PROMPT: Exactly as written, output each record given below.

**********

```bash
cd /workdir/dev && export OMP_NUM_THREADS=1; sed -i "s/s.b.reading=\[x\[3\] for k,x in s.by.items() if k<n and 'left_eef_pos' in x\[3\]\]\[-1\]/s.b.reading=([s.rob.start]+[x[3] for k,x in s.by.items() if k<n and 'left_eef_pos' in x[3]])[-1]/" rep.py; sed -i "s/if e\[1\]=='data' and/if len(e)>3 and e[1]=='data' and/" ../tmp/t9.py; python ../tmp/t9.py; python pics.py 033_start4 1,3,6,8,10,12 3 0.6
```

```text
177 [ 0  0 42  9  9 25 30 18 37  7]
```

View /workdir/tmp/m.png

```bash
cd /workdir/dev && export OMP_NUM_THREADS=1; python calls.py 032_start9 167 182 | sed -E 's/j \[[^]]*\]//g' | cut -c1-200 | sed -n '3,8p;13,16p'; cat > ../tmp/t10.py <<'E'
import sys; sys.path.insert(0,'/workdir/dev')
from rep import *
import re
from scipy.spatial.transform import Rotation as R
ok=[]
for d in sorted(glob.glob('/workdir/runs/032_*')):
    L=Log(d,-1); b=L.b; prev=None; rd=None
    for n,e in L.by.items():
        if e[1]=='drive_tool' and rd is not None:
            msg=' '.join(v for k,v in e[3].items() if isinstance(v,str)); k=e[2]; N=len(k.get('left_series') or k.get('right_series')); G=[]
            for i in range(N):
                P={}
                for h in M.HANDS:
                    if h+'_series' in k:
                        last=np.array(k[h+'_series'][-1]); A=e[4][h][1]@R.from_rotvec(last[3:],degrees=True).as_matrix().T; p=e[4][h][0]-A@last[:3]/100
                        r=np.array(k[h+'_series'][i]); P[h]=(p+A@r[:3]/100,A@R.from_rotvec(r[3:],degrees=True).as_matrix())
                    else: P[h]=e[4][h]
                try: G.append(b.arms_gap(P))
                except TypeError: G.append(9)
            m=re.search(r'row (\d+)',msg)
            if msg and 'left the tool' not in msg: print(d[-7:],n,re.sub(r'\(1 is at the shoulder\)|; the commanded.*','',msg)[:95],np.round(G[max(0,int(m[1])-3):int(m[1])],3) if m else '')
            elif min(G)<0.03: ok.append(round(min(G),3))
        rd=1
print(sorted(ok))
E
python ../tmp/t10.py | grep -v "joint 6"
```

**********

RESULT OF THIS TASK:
```bash
cd /workdir/dev && export OMP_NUM_THREADS=1; sed -i "s/s.b.reading=\[x\[3\] for k,x in s.by.items() if k<n and 'left_eef_pos' in x\[3\]\]\[-1\]/s.b.reading=([s.rob.start]+[x[3] for k,x in s.by.items() if k<n and 'left_eef_pos' in x[3]])[-1]/" rep.py; sed -i "s/if e\[1\]=='data' and/if len(e)>3 and e[1]=='data' and/" ../tmp/t9.py; python ../tmp/t9.py; python pics.py 033_start4 1,3,6,8,10,12 3 0.6
```

```text
177 [ 0  0 42  9  9 25 30 18 37  7]
```

View /workdir/tmp/m.png

```bash
cd /workdir/dev && export OMP_NUM_THREADS=1; python calls.py 032_start9 167 182 | sed -E 's/j \[[^]]*\]//g' | cut -c1-200 | sed -n '3,8p;13,16p'; cat > ../tmp/t10.py <<'E'
import sys; sys.path.insert(0,'/workdir/dev')
from rep import *
import re
from scipy.spatial.transform import Rotation as R
ok=[]
for d in sorted(glob.glob('/workdir/runs/032_*')):
    L=Log(d,-1); b=L.b; prev=None; rd=None
    for n,e in L.by.items():
        if e[1]=='drive_tool' and rd is not None:
            msg=' '.join(v for k,v in e[3].items() if isinstance(v,str)); k=e[2]; N=len(k.get('left_series') or k.get('right_series')); G=[]
            for i in range(N):
                P={}
                for h in M.HANDS:
                    if h+'_series' in k:
                        last=np.array(k[h+'_series'][-1]); A=e[4][h][1]@R.from_rotvec(last[3:],degrees=True).as_matrix().T; p=e[4][h][0]-A@last[:3]/100
                        r=np.array(k[h+'_series'][i]); P[h]=(p+A@r[:3]/100,A@R.from_rotvec(r[3:],degrees=True).as_matrix())
                    else: P[h]=e[4][h]
                try: G.append(b.arms_gap(P))
                except TypeError: G.append(9)
            m=re.search(r'row (\d+)',msg)
            if msg and 'left the tool' not in msg: print(d[-7:],n,re.sub(r'\(1 is at the shoulder\)|; the commanded.*','',msg)[:95],np.round(G[max(0,int(m[1])-3):int(m[1])],3) if m else '')
            elif min(G)<0.03: ok.append(round(min(G),3))
        rd=1
print(sorted(ok))
E
python ../tmp/t10.py | grep -v "joint 6"
```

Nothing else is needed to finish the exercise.